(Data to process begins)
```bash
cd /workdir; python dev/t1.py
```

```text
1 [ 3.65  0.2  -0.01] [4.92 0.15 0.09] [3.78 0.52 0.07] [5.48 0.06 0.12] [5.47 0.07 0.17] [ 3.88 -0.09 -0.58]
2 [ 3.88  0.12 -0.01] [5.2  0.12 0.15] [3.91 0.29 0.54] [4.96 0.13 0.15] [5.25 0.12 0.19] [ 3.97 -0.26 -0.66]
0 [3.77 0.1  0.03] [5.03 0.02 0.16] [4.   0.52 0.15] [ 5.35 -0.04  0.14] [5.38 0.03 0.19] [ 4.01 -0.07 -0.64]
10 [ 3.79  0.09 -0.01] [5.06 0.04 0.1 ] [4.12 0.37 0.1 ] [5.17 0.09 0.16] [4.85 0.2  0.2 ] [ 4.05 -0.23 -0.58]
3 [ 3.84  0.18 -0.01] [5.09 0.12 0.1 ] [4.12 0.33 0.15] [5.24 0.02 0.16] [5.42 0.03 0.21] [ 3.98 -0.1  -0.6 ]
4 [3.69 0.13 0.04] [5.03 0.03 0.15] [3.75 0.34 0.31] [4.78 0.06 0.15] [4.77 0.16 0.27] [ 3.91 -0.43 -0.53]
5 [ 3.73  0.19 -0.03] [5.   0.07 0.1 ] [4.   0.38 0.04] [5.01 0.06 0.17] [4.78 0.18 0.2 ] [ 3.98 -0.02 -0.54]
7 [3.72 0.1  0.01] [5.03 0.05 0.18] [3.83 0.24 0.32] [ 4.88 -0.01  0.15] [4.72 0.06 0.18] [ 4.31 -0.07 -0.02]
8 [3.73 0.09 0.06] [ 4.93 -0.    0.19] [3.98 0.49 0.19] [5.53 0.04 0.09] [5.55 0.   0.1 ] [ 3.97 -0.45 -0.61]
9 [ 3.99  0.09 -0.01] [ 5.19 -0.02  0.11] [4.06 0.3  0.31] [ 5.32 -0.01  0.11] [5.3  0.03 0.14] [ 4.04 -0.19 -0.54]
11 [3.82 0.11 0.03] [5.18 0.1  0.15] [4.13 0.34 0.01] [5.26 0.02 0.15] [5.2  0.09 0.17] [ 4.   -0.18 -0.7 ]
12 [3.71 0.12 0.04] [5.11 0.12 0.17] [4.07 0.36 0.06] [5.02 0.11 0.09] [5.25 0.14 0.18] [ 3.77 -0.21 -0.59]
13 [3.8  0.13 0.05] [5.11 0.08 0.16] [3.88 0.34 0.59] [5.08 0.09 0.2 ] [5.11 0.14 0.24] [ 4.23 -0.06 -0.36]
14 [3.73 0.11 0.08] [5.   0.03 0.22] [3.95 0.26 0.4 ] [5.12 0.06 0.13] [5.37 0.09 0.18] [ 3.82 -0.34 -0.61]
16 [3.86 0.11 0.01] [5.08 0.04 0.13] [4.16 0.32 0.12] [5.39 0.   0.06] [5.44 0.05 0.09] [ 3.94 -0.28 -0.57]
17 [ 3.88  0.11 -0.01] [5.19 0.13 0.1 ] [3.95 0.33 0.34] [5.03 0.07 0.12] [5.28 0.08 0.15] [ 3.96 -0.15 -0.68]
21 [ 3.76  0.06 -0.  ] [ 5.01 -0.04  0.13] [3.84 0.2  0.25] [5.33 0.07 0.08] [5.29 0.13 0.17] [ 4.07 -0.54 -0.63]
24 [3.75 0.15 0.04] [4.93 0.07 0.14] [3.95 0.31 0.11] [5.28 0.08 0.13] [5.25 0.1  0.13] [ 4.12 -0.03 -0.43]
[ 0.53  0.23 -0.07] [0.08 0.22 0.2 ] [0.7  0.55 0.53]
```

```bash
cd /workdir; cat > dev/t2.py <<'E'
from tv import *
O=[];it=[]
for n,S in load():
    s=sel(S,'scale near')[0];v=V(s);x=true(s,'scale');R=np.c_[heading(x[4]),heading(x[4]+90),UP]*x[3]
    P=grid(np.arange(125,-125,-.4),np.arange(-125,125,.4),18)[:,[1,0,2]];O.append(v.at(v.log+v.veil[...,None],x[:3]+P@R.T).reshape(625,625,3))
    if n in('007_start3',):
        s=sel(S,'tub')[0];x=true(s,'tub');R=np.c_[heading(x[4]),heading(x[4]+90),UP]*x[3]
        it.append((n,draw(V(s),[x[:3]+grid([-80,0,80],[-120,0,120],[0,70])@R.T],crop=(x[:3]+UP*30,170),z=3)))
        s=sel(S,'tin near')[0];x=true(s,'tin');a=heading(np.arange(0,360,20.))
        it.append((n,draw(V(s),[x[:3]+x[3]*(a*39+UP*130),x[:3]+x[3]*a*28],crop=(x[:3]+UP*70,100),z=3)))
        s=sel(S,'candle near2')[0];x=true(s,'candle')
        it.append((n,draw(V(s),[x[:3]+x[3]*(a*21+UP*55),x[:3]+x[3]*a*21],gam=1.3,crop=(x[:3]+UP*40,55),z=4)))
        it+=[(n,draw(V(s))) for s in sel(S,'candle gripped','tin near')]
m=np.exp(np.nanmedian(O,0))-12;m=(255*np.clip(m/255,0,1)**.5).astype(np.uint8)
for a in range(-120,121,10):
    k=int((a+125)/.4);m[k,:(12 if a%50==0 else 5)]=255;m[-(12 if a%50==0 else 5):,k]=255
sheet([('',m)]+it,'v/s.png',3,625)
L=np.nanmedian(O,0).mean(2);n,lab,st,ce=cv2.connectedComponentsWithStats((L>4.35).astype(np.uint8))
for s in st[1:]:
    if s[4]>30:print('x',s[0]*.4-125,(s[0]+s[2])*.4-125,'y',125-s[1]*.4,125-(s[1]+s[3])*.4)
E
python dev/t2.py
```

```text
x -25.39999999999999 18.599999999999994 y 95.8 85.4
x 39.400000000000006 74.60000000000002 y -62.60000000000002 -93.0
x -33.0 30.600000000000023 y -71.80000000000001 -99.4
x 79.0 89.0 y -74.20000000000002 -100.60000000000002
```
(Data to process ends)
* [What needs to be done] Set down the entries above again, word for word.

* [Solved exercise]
```bash
cd /workdir; python dev/t1.py
```

```text
1 [ 3.65  0.2  -0.01] [4.92 0.15 0.09] [3.78 0.52 0.07] [5.48 0.06 0.12] [5.47 0.07 0.17] [ 3.88 -0.09 -0.58]
2 [ 3.88  0.12 -0.01] [5.2  0.12 0.15] [3.91 0.29 0.54] [4.96 0.13 0.15] [5.25 0.12 0.19] [ 3.97 -0.26 -0.66]
0 [3.77 0.1  0.03] [5.03 0.02 0.16] [4.   0.52 0.15] [ 5.35 -0.04  0.14] [5.38 0.03 0.19] [ 4.01 -0.07 -0.64]
10 [ 3.79  0.09 -0.01] [5.06 0.04 0.1 ] [4.12 0.37 0.1 ] [5.17 0.09 0.16] [4.85 0.2  0.2 ] [ 4.05 -0.23 -0.58]
3 [ 3.84  0.18 -0.01] [5.09 0.12 0.1 ] [4.12 0.33 0.15] [5.24 0.02 0.16] [5.42 0.03 0.21] [ 3.98 -0.1  -0.6 ]
4 [3.69 0.13 0.04] [5.03 0.03 0.15] [3.75 0.34 0.31] [4.78 0.06 0.15] [4.77 0.16 0.27] [ 3.91 -0.43 -0.53]
5 [ 3.73  0.19 -0.03] [5.   0.07 0.1 ] [4.   0.38 0.04] [5.01 0.06 0.17] [4.78 0.18 0.2 ] [ 3.98 -0.02 -0.54]
7 [3.72 0.1  0.01] [5.03 0.05 0.18] [3.83 0.24 0.32] [ 4.88 -0.01  0.15] [4.72 0.06 0.18] [ 4.31 -0.07 -0.02]
8 [3.73 0.09 0.06] [ 4.93 -0.    0.19] [3.98 0.49 0.19] [5.53 0.04 0.09] [5.55 0.   0.1 ] [ 3.97 -0.45 -0.61]
9 [ 3.99  0.09 -0.01] [ 5.19 -0.02  0.11] [4.06 0.3  0.31] [ 5.32 -0.01  0.11] [5.3  0.03 0.14] [ 4.04 -0.19 -0.54]
11 [3.82 0.11 0.03] [5.18 0.1  0.15] [4.13 0.34 0.01] [5.26 0.02 0.15] [5.2  0.09 0.17] [ 4.   -0.18 -0.7 ]
12 [3.71 0.12 0.04] [5.11 0.12 0.17] [4.07 0.36 0.06] [5.02 0.11 0.09] [5.25 0.14 0.18] [ 3.77 -0.21 -0.59]
13 [3.8  0.13 0.05] [5.11 0.08 0.16] [3.88 0.34 0.59] [5.08 0.09 0.2 ] [5.11 0.14 0.24] [ 4.23 -0.06 -0.36]
14 [3.73 0.11 0.08] [5.   0.03 0.22] [3.95 0.26 0.4 ] [5.12 0.06 0.13] [5.37 0.09 0.18] [ 3.82 -0.34 -0.61]
16 [3.86 0.11 0.01] [5.08 0.04 0.13] [4.16 0.32 0.12] [5.39 0.   0.06] [5.44 0.05 0.09] [ 3.94 -0.28 -0.57]
17 [ 3.88  0.11 -0.01] [5.19 0.13 0.1 ] [3.95 0.33 0.34] [5.03 0.07 0.12] [5.28 0.08 0.15] [ 3.96 -0.15 -0.68]
21 [ 3.76  0.06 -0.  ] [ 5.01 -0.04  0.13] [3.84 0.2  0.25] [5.33 0.07 0.08] [5.29 0.13 0.17] [ 4.07 -0.54 -0.63]
24 [3.75 0.15 0.04] [4.93 0.07 0.14] [3.95 0.31 0.11] [5.28 0.08 0.13] [5.25 0.1  0.13] [ 4.12 -0.03 -0.43]
[ 0.53  0.23 -0.07] [0.08 0.22 0.2 ] [0.7  0.55 0.53]
```

```bash
cd /workdir; cat > dev/t2.py <<'E'
from tv import *
O=[];it=[]
for n,S in load():
    s=sel(S,'scale near')[0];v=V(s);x=true(s,'scale');R=np.c_[heading(x[4]),heading(x[4]+90),UP]*x[3]
    P=grid(np.arange(125,-125,-.4),np.arange(-125,125,.4),18)[:,[1,0,2]];O.append(v.at(v.log+v.veil[...,None],x[:3]+P@R.T).reshape(625,625,3))
    if n in('007_start3',):
        s=sel(S,'tub')[0];x=true(s,'tub');R=np.c_[heading(x[4]),heading(x[4]+90),UP]*x[3]
        it.append((n,draw(V(s),[x[:3]+grid([-80,0,80],[-120,0,120],[0,70])@R.T],crop=(x[:3]+UP*30,170),z=3)))
        s=sel(S,'tin near')[0];x=true(s,'tin');a=heading(np.arange(0,360,20.))
        it.append((n,draw(V(s),[x[:3]+x[3]*(a*39+UP*130),x[:3]+x[3]*a*28],crop=(x[:3]+UP*70,100),z=3)))
        s=sel(S,'candle near2')[0];x=true(s,'candle')
        it.append((n,draw(V(s),[x[:3]+x[3]*(a*21+UP*55),x[:3]+x[3]*a*21],gam=1.3,crop=(x[:3]+UP*40,55),z=4)))
        it+=[(n,draw(V(s))) for s in sel(S,'candle gripped','tin near')]
m=np.exp(np.nanmedian(O,0))-12;m=(255*np.clip(m/255,0,1)**.5).astype(np.uint8)
for a in range(-120,121,10):
    k=int((a+125)/.4);m[k,:(12 if a%50==0 else 5)]=255;m[-(12 if a%50==0 else 5):,k]=255
sheet([('',m)]+it,'v/s.png',3,625)
L=np.nanmedian(O,0).mean(2);n,lab,st,ce=cv2.connectedComponentsWithStats((L>4.35).astype(np.uint8))
for s in st[1:]:
    if s[4]>30:print('x',s[0]*.4-125,(s[0]+s[2])*.4-125,'y',125-s[1]*.4,125-(s[1]+s[3])*.4)
E
python dev/t2.py
```

```text
x -25.39999999999999 18.599999999999994 y 95.8 85.4
x 39.400000000000006 74.60000000000002 y -62.60000000000002 -93.0
x -33.0 30.600000000000023 y -71.80000000000001 -99.4
x 79.0 89.0 y -74.20000000000002 -100.60000000000002
```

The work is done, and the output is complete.